= Institute for International Assistance and Solidarity =

The Institute for International Assistance and Solidarity (IFIAS) is an international non-governmental organization with headquarters in Brussels, Belgium, working for the promotion of democracy, transparency and human rights.

It was registered under Belgian law as a non-profit organization in 1997, but its roots date from the late 1970s in Germany: There it was found in Bonn by former German chancellor Willy Brandt and Gerd Greune in 1979 to support democratic forces and establish exchange with civil society in the countries of the Warsaw Pact.

After the fall of the Iron Curtain, IFIAS created networks and conducted projects to help the former communist countries in their transition to democracy and pluralism, which provisionally culminated with the admission of ten new members to the European Union on May 1, 2004.

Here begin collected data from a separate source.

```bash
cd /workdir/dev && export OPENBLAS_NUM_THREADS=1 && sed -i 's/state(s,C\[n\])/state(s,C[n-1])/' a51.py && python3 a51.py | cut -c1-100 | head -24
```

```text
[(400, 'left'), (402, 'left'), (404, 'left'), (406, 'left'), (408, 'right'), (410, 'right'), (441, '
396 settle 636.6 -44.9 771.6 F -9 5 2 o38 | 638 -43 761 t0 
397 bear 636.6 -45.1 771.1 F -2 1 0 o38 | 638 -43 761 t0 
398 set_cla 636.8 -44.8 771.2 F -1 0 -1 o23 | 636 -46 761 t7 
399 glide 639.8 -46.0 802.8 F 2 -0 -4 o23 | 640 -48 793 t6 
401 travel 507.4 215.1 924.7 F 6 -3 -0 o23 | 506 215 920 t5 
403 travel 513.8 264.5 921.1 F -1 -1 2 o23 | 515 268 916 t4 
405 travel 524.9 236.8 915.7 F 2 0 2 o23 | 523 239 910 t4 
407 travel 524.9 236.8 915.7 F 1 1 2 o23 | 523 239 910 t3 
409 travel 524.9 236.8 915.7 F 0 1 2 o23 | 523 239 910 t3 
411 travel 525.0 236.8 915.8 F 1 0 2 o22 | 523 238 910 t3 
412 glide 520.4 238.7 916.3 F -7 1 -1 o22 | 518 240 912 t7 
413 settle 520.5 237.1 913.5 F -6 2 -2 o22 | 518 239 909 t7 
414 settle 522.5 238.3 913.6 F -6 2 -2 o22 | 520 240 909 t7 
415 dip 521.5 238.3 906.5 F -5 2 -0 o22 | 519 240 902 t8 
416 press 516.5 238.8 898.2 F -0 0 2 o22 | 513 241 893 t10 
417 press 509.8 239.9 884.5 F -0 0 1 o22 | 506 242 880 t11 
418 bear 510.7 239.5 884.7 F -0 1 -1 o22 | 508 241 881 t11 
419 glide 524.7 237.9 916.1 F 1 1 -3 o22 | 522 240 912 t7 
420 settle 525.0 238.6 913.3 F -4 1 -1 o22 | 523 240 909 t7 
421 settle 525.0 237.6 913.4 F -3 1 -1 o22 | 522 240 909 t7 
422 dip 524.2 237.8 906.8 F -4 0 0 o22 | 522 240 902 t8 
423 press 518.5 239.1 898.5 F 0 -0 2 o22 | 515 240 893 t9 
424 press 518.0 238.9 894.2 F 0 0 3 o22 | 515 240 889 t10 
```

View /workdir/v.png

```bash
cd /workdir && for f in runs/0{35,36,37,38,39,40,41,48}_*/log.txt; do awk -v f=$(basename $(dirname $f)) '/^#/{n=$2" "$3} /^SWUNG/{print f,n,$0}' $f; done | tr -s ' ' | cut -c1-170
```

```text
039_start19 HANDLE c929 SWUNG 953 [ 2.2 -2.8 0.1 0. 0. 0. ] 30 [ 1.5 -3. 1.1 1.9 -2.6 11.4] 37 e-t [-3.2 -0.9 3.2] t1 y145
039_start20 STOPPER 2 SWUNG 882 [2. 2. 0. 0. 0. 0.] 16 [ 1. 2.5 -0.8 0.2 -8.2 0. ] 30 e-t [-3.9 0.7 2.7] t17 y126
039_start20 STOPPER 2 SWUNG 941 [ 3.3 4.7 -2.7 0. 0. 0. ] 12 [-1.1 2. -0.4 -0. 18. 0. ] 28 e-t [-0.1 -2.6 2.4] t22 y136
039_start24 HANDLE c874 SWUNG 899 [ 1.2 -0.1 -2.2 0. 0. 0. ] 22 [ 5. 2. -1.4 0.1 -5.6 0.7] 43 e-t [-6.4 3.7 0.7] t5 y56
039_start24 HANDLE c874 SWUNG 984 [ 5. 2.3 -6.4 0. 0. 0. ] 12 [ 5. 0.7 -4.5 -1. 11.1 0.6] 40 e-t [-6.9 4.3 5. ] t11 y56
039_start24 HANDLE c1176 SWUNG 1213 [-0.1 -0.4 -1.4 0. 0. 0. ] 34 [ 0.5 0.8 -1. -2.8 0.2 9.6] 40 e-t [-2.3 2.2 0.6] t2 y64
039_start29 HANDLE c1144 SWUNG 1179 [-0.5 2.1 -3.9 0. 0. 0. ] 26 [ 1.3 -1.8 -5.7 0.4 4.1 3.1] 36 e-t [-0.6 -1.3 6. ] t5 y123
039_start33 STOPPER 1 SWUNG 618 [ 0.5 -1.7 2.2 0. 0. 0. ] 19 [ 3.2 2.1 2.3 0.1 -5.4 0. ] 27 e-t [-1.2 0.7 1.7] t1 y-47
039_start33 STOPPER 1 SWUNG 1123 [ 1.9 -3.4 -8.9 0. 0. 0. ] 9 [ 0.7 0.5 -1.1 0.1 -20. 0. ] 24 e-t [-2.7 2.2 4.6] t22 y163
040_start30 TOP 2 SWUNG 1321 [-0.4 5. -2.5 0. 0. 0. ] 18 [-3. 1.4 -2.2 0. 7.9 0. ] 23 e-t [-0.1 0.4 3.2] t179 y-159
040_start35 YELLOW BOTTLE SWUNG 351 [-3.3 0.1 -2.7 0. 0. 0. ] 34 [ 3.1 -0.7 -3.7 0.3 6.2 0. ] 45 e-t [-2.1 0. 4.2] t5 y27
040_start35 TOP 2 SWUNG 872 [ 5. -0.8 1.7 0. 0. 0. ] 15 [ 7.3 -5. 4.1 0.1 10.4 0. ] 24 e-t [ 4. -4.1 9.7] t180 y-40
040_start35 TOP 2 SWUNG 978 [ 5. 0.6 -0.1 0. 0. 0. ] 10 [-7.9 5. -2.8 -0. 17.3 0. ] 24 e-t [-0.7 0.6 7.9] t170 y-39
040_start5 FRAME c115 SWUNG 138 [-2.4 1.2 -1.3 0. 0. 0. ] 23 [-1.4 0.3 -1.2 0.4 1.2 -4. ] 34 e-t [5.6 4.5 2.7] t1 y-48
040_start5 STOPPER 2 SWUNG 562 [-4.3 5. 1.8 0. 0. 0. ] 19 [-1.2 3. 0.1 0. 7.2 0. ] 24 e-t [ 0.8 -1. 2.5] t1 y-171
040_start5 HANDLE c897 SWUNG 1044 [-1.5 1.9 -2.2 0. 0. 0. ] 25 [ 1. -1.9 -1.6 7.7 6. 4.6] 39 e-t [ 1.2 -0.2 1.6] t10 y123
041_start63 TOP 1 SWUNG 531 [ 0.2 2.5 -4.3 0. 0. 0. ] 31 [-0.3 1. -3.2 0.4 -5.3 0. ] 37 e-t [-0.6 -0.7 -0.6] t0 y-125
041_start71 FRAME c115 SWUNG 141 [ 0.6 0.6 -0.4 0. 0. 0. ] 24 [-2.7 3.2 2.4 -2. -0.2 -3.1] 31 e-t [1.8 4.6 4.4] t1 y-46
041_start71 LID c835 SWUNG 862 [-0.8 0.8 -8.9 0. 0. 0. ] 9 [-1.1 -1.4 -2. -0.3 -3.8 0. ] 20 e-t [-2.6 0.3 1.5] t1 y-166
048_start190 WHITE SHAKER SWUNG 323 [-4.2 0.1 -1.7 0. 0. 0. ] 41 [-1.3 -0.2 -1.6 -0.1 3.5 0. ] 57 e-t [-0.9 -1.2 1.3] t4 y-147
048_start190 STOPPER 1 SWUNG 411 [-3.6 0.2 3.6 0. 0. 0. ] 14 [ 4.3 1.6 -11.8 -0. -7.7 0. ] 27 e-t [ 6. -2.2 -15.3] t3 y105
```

Besides that, IFIAS was active in the field of humanitarian aid during and following the civil wars in the Balkans. Especially in Germany, IFIAS organized fund-raising and transports of humanitarian aid goods to the conflict region as well as assisting and counseling refugees. In addition to that, IFIAS conducted projects in Chechnya, both for humanitarian aid and democratization (due to the political situation, this work could not be continued). In recent years, the focus of IFIAS' work has also shifted towards media projects and the protection of the freedom of speech in former communist countries.

Besides the headquarters in Brussels, IFIAS has offices in Bonn and Berlin (Germany), and in Belgrade (Serbia & Montenegro).